Before leaving for FOSDEM, I read (and re-dented) Lydia’s link to a post by Joe Brockmeier (of OpenSUSE fame — of course there will be a vocal minority that will find his involvement with OpenSUSE, and thus Novell, as a bad sign to begin with, I feel happy that I’m not that closed minded) that summarised quite well my feeling with the way Free Software Foundation is behaving nowadays. Let me quote Joe:
Update (2017-04-21): Joe’s article is gone from the net and I can’t even find it on the Wayback Machine. Luckily I quoted it here!
It isn’t that the folks at the Free Software Foundation are wrong that DRM is bad for users, it’s that they are taking an entirely negative and counter-productive approach to the problem. Their approach to “marketing” may resonate with some in the FLOSS community, but their efforts are not at all likely to win hearts and minds of users who don’t get out of bed in the morning singing the Free Software Song.
While Defective By Design highlights legitimate problems with the iPad (and other products) where are the alternatives? Stop telling people what they shouldn’t buy, and make it easier for them to get hands on some kit that lets them do what they want to do with free software. In other words, stop groaning about Apple and deliver a DRM [I guess he meant DRM-free here — Flameeyes] device of your own, already.
And I agree with him wholeheartedly (of course as long as my note above is right): we should propose alternatives, and they need to be valid alternatives. When I say that I use an iPod because it has 80GB of storage space on it (well, my current, old version has 80GB, newer versions have 160GB of course), people suggest me as an alternative to not carry around so much music. Well, I do want to carry around that much music! If you can get me a player with an equivalent disk space and featureset I’d be grateful to get rid of Apple’s lock-ins… while that’s not available, I don’t really care about reducing my music library, as long as I can use it with Rhythmbox and other Free Software tools.
On the other hand, I cannot praise enough one in particular of the FSFE projects: PDFreaders.org website. Instead of telling the users how bad Adobe is, the site provides them with valid alternatives, specific to their operating system!

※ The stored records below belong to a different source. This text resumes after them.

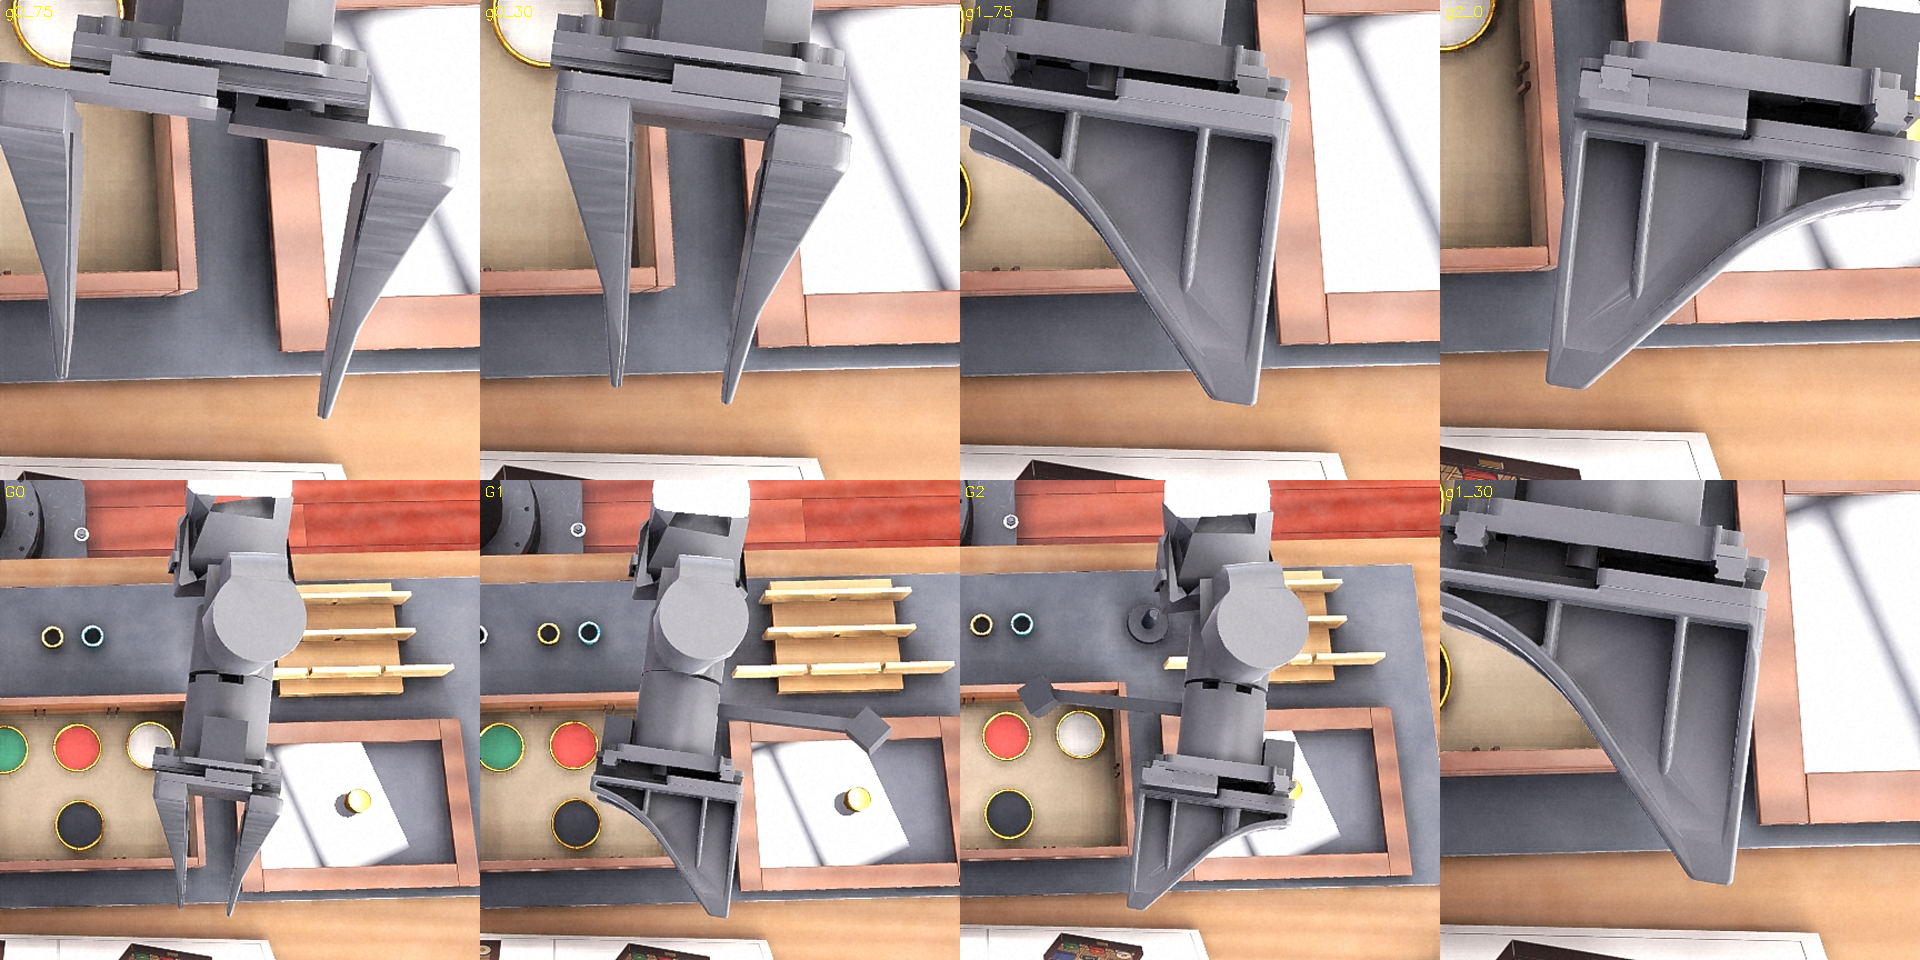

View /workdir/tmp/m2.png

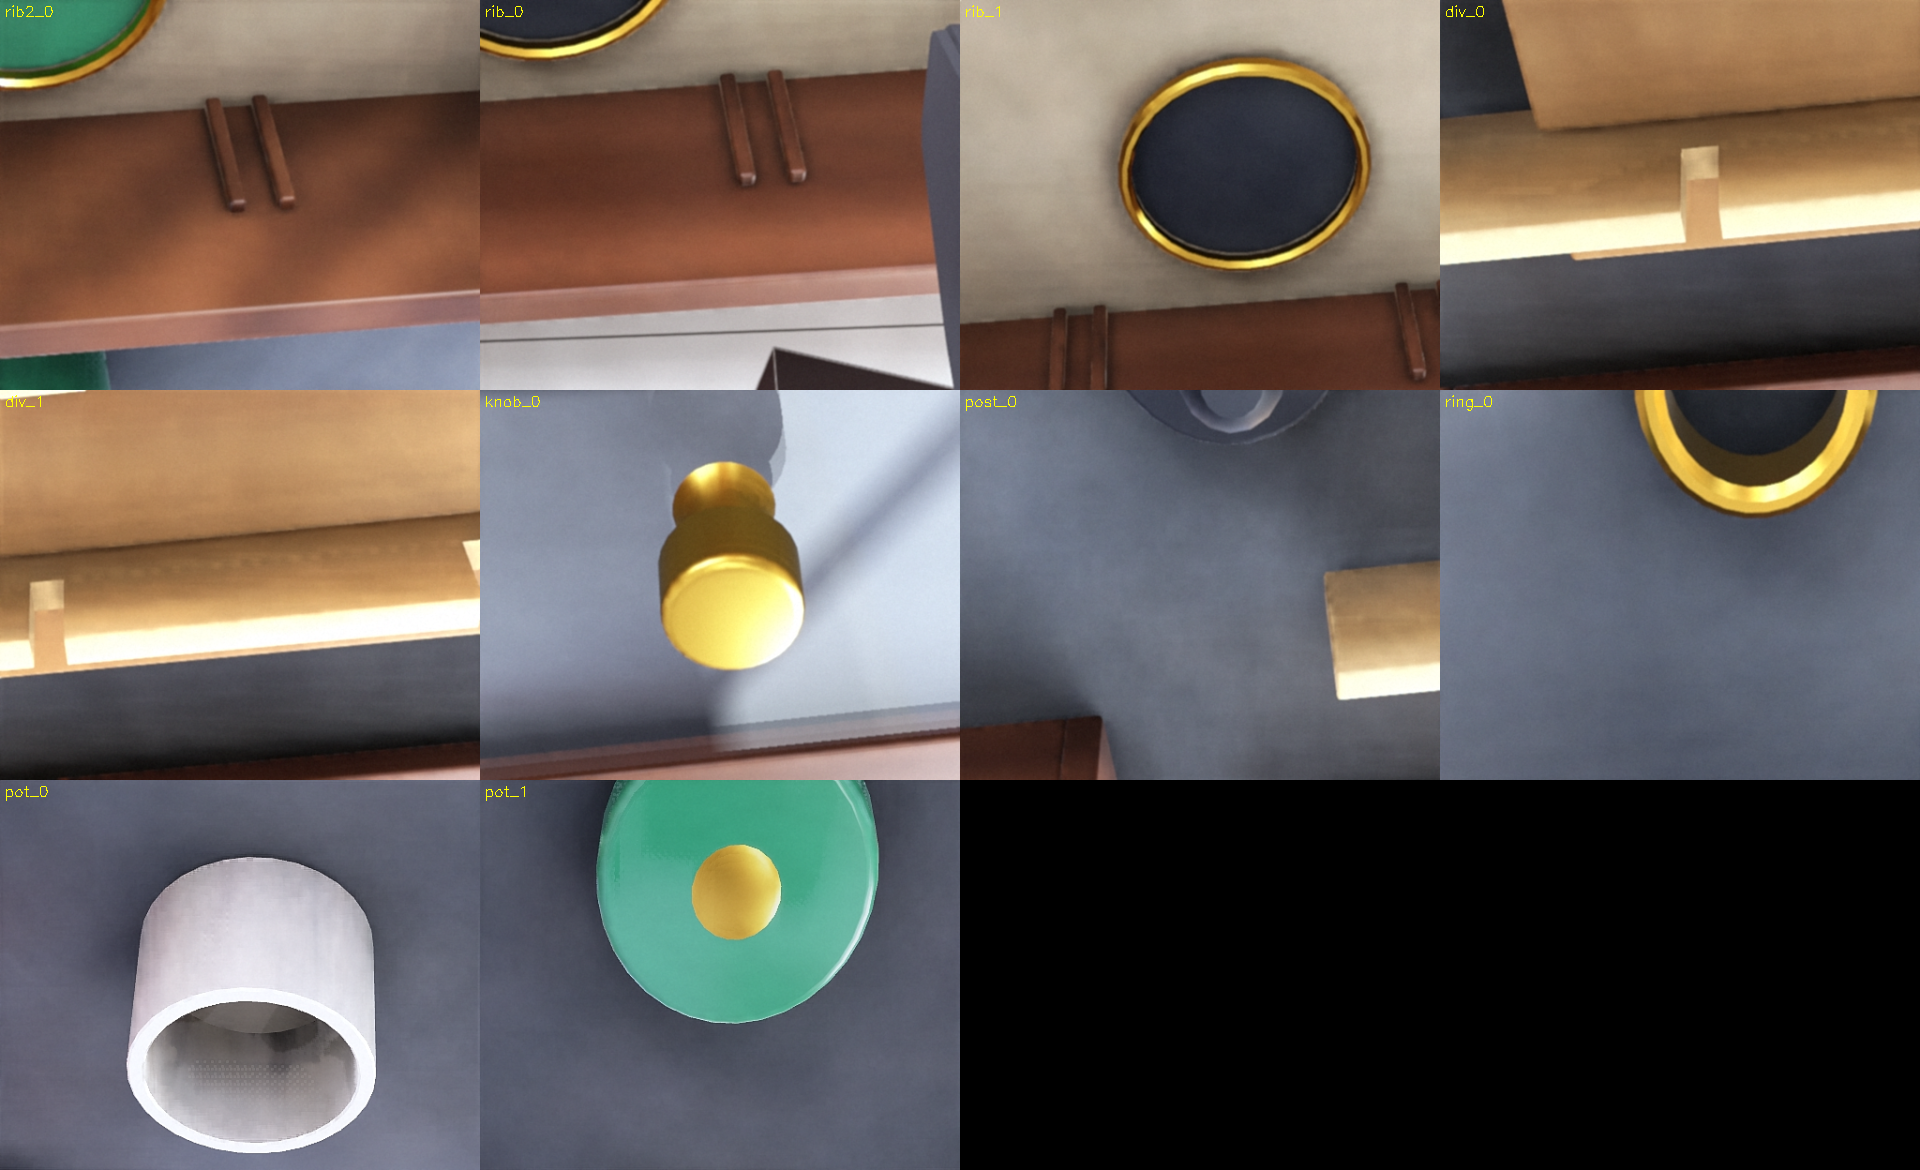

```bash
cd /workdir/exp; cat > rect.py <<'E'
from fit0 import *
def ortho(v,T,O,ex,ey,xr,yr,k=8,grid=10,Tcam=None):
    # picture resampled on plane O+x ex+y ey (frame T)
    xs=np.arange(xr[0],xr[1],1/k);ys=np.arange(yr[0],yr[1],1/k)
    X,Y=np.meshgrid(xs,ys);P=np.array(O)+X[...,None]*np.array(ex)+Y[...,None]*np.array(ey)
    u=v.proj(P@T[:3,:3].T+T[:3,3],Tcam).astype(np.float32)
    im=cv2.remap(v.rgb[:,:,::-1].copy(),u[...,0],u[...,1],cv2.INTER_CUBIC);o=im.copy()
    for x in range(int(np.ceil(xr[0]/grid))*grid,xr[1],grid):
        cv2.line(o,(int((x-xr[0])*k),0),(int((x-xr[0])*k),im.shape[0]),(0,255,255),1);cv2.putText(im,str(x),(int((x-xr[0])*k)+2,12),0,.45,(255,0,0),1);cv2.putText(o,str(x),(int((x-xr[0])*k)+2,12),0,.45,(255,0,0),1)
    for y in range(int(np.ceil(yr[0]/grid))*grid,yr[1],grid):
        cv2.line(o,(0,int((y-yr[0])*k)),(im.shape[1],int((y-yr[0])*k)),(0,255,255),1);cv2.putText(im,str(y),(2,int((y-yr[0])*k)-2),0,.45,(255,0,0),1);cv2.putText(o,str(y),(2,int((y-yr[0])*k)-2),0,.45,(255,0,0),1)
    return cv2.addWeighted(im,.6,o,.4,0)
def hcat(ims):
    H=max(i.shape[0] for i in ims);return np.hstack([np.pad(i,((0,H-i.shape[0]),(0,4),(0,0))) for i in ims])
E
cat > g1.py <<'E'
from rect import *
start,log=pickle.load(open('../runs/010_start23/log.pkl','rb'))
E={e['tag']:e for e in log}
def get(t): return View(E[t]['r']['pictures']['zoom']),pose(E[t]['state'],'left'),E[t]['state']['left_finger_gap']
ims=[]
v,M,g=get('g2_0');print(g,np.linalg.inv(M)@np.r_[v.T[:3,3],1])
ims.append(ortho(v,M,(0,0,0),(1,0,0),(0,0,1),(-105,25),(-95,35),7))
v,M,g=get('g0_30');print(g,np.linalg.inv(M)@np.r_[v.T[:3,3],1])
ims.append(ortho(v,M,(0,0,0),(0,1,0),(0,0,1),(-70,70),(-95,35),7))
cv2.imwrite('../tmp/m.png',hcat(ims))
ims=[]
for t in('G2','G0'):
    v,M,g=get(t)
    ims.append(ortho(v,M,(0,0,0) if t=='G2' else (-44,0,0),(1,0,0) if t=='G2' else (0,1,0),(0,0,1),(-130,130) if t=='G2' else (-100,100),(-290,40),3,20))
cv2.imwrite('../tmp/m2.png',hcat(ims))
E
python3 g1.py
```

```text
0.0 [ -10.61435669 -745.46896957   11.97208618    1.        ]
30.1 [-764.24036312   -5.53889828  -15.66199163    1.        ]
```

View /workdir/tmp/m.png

This includes even the two biggest proprietary operating systems, Windows and Mac OS X. Through this website I actually was able to get more people used to Free Software, as they are glad to use something that is, in many ways, better than Adobe’s own Reader.
As I keep repeating, to bring Free Software to the masses, we need to be able to reach and improve over the quality of proprietary software. We are able to do that, we did so before, and we keep doing so in many areas (it’s definitely not a random chance that FFmpeg is one of the most widely used Free Software projects, sometimes even unbeknownst by its users, on the most varied platforms). When we settle for anything less, we’re going to lose. When we say that something is better and everybody should use that just because it’s Free, then we’re deluding ourselves.
I’m not sure what will happen with OpenOffice now that Oracle ate Sun as a snack, but if this will bring enough change in the project, it might actually make it really go mainstream. Right now, myself, I feel it has so many holes that it’s not even funny… on the other hand, as I wrote, it has some very important strong points, including the graphing capabilities (not charting!), and of course, the fact that it is Free Software.